Art
Placement
John McEwen
Four Simultaneous Exhibitions at the Tate (till 25 July) is an odd assortment, from the provincial apocalyptics of Samuel Colman's early nineteenth-century paintings to the experiments of John Latham.
Latham's is the most important show, a well-earned retrospective. Various though he is stylistically, Latham has been constant in his exploration of the theme of time: its transitoriness, and more recently its philosophical implications. The canvases incorporating bumf books which first brought him fame in the 'fifties can now be seen fairly in relation to the art of their period and they stand up very well. In fact they reveal that Latham at his best is the match of Moles or any of the other'matter' artists, a figure of undoubted art-historical importance. They are surprisingly beautiful works and the emotive associations of using books in this way gives them considerable power as well. Since then, however, his invention has flagged, his concerns become confused and ideological.
Abandoning the so-called restrictions of fine art he has devoted himself to inducing society—largely through securing permission • for a few artists to roam at will in various industrial organisations—to recognise the beneficial long-term, or 'timebased', qualities on which the unlimited, inter-disciplined, creative and therefore artistic mind concentrates. This scheme of Latham's, co-ordinated as the 'Artist Placement Group' (APG), depends ironically on the public's acceptance of a very fine-art view of the artist, as a superman, and too often it has indulged in the parish pump activity of abusing the Arts Council for its lack of support, but where it is most dismayingly at variance with its apparent aims is in the paucity of its practical results. The spiritual decline of the West, the separation of art from science, to search for solutions to such problems is a worthy task but indicating the aesthetic merits of slag heaps and the metaphorical significance of a hypothetical 'Marine Cultivation Project', as Latham does at the Tate, seems inadequate.
On his own Latham is a grand and quixotic figure. Fine art suited him, group activities do not—at least their social concerns seem to limit him. Even at his most elegant there is a vein of irony in his work, that peculiarly English sort which implies that nothing matters. How ironic therefore that since he has minded more he has mattered less.
Michael Moon is a younger artist than Latham, too young for something as portentous as a Tate show however small. He has not developed into a mature artist yet, it is as simple as that. There are his smooth, impersonal and abstract 'sixties stripe paintings and his recent,coarse, personal and figurative ones (assemblages and all) but no transitional work because of lack of space.

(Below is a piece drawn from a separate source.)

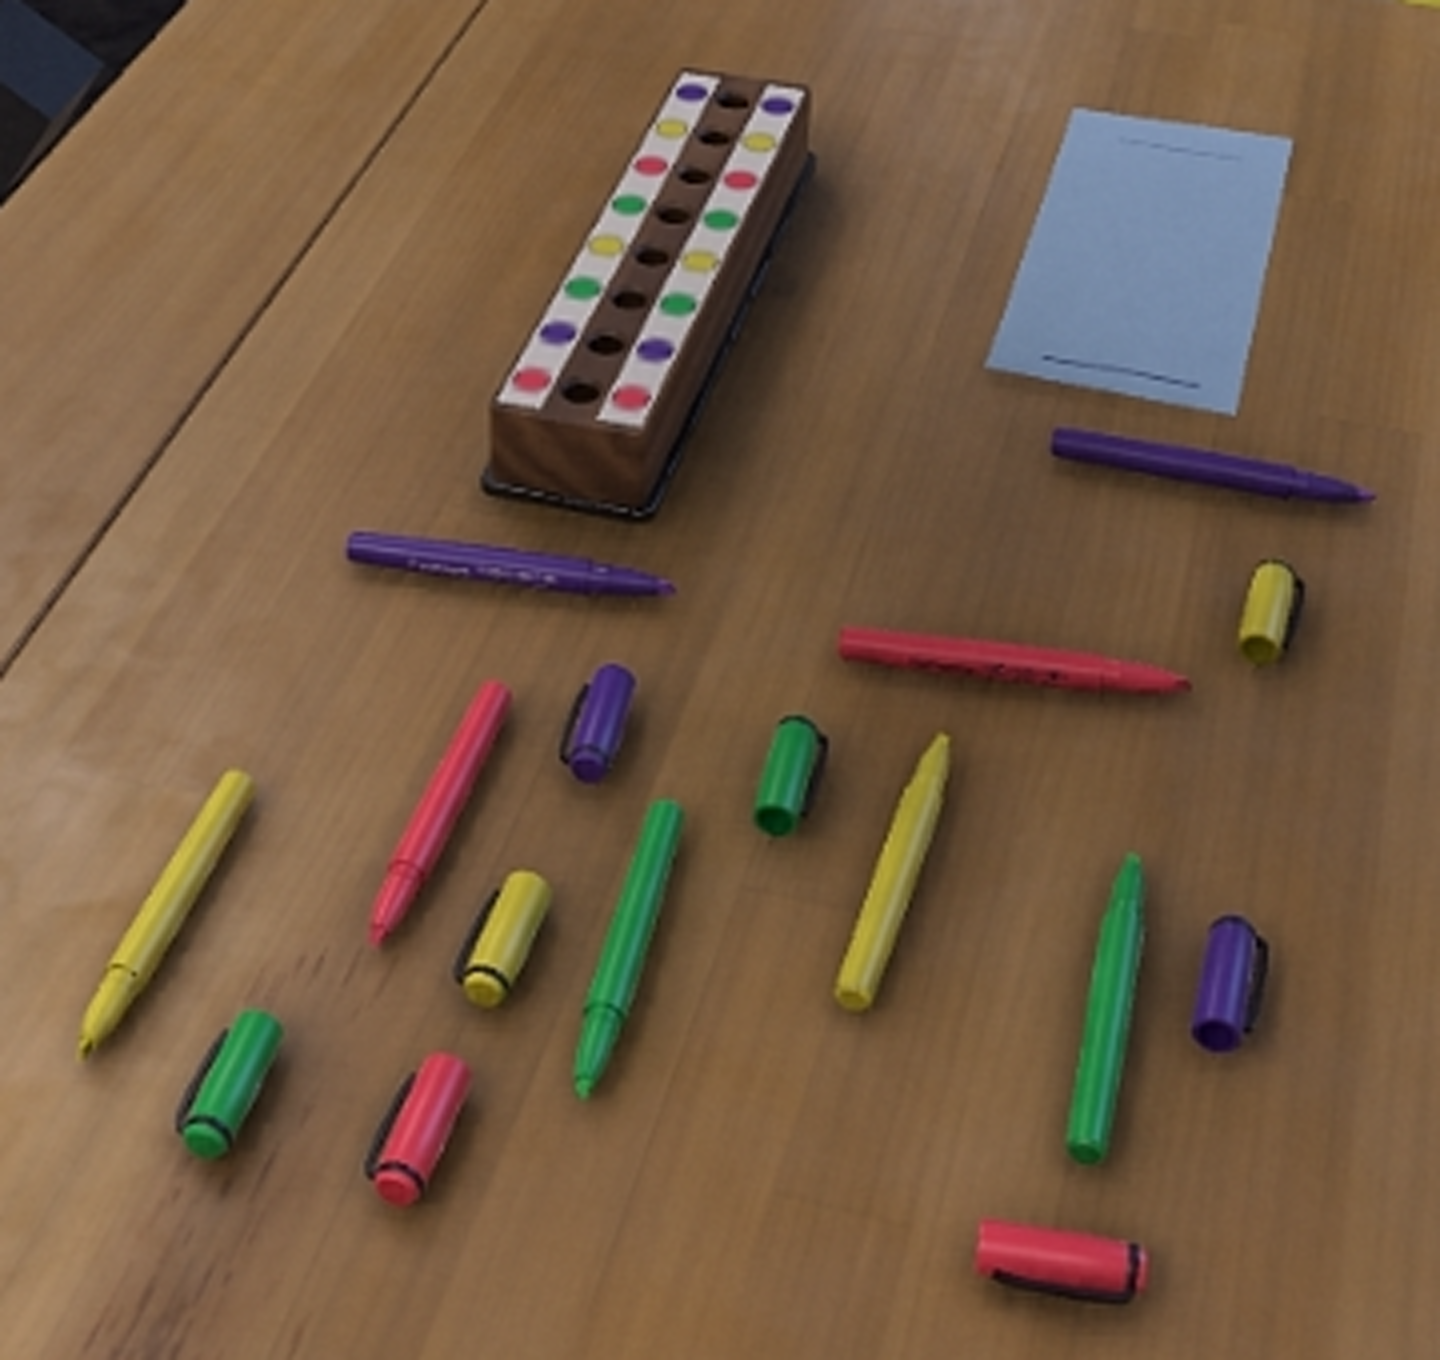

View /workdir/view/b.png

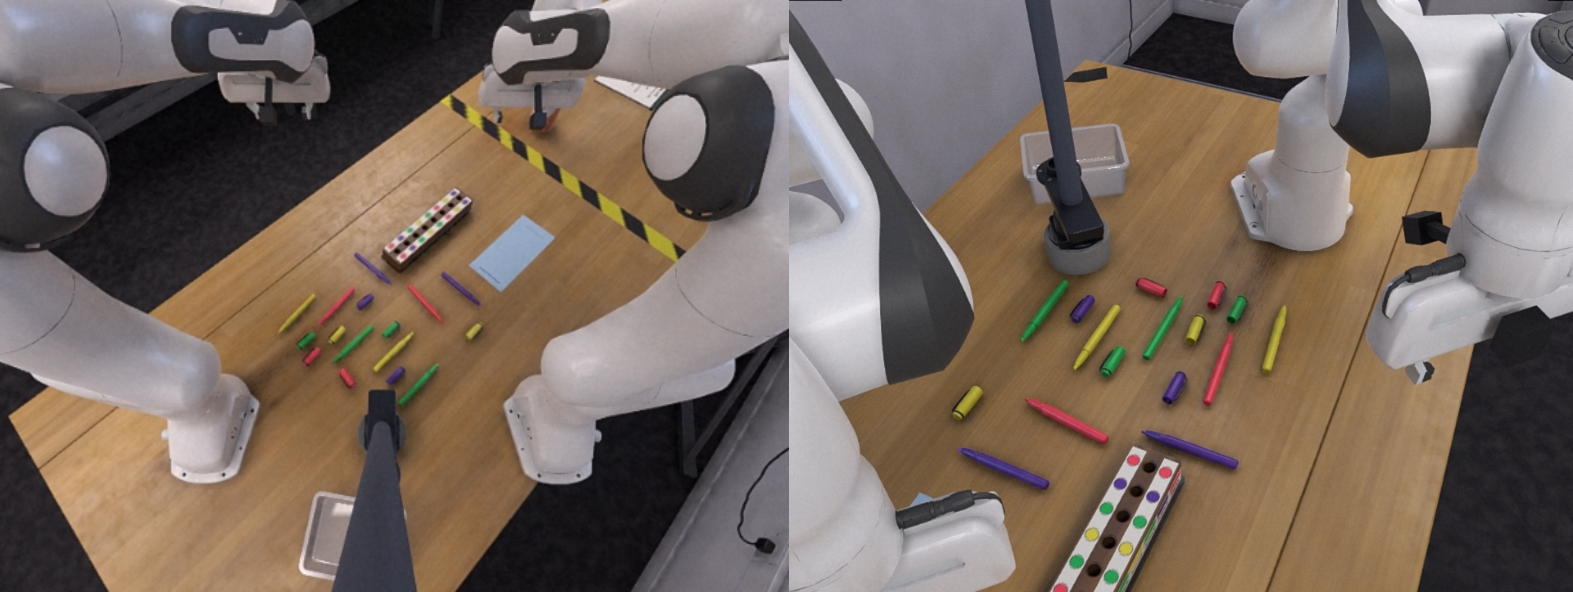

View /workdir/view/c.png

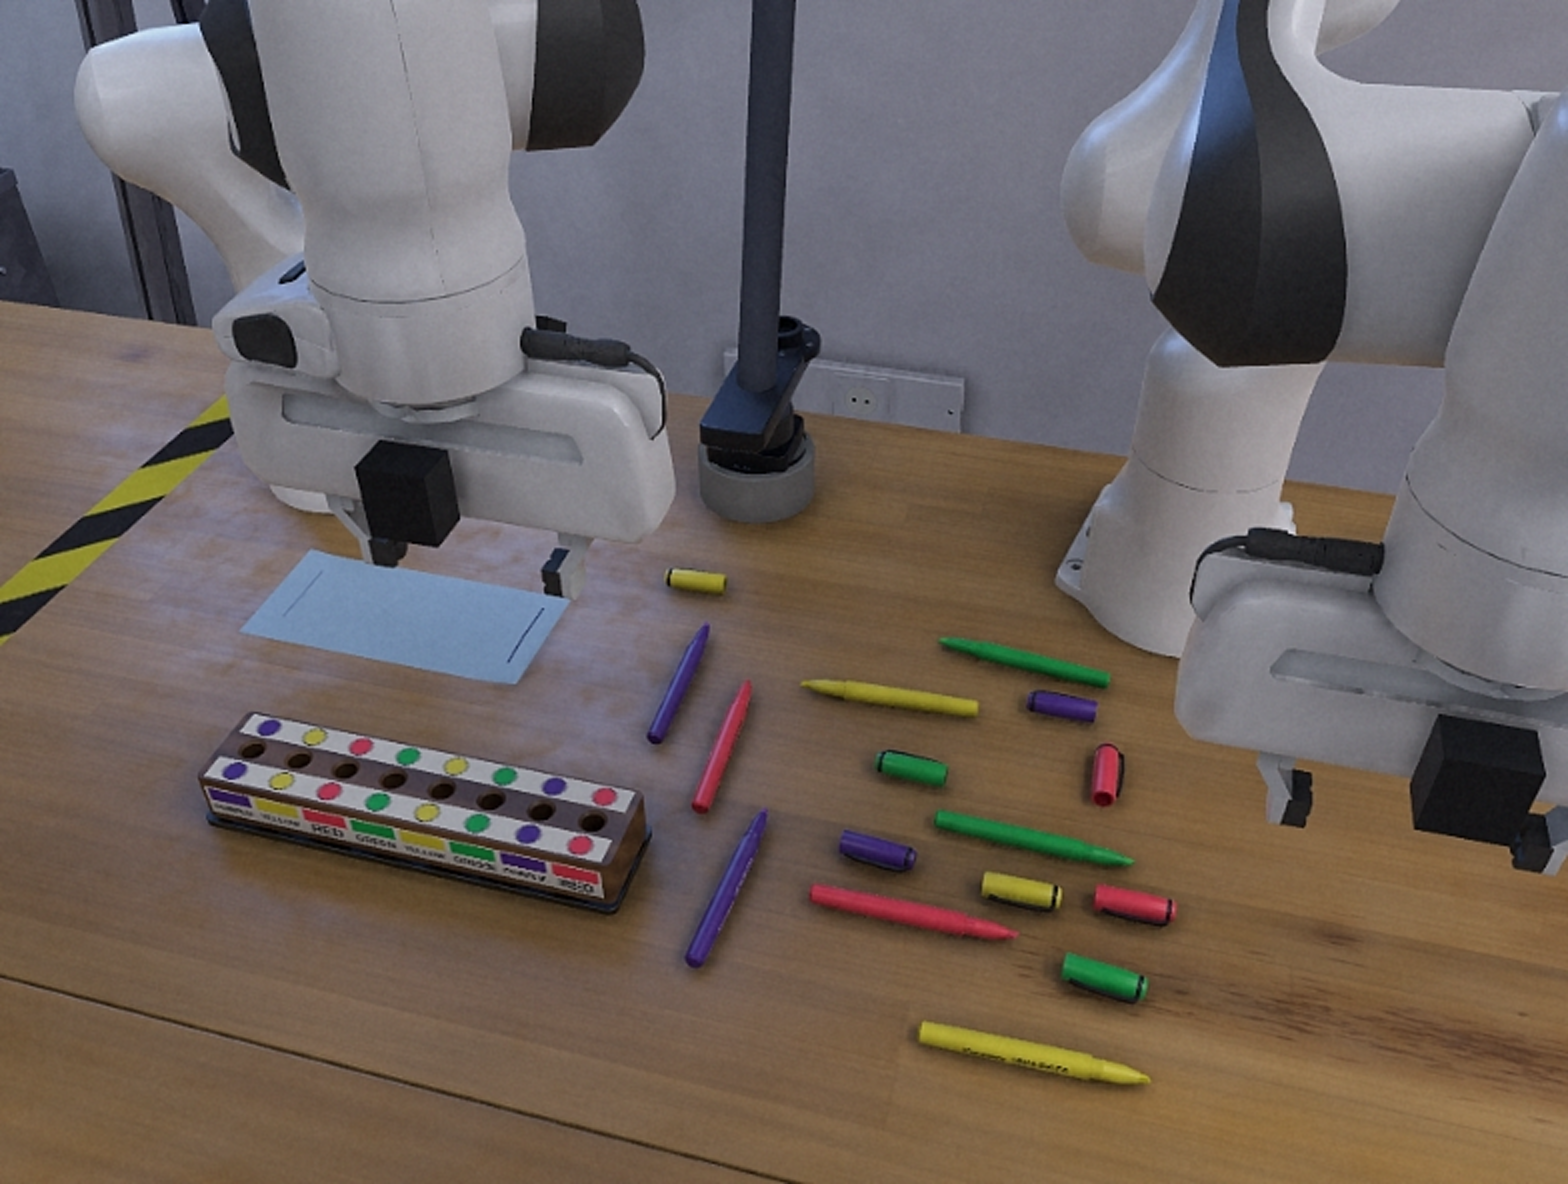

The early pieces already appear very limited and academic and the later ones much less so, but both keep an eye on the fashions— wherein lies his immaturity. However, there is a greater degree of personality in the more autobiographical recent pieces, particularly when he puts his self-consciousness of art trends and history to good ironic effect as in the bagfuls of chairs and tables; and his sense of colour and materials throughout are richer and less restrained, more confident. It is good when an artist burns his bridges, and although Moon has some way to go he certainly demonstrates here that he has the determination to make it.
William Townsend, along with William Coldstream, was the cornerstone of the Slade for many years. He died suddenly in 1973. Younger artists will remember his unique conscientiousness in attending even their most out-of-the-way exhibitions, and his openness to new ideas in general. Like most dedicated teachers he never succeeded in developing his own artistic talents to a point where he could dispense with his influences, but his many journals may well prove of lasting importance. A selection from these has been published to coincide with the show and, despite being expurgated (till 1993) and to do with only the early years, it contains quite enough to assure the project of completion. The writing is fluent, the descriptions by turns evocative and incisive and some of the incidents memorable —none more so than Monnington's gruesome struggle to detach Tonks's death mask.
Of least importance are the four paintings by Samuel Colman, apparently gathered from as far as Brooklyn. In the absence of any policy the Tate has long promoted second-rate English art, presumably to prove that some academic still haunts the basement. Colman being both an obscure man and an inept painter has proved irresistible fare. He has pinched some highlighting tricks from Danby, right enough, but most resemble that much inferior—really bad— artist John Martin (another Tate favourite of course). That is, except for one redeeming quality: he is quite funny. Would that one could say as much for the Tate.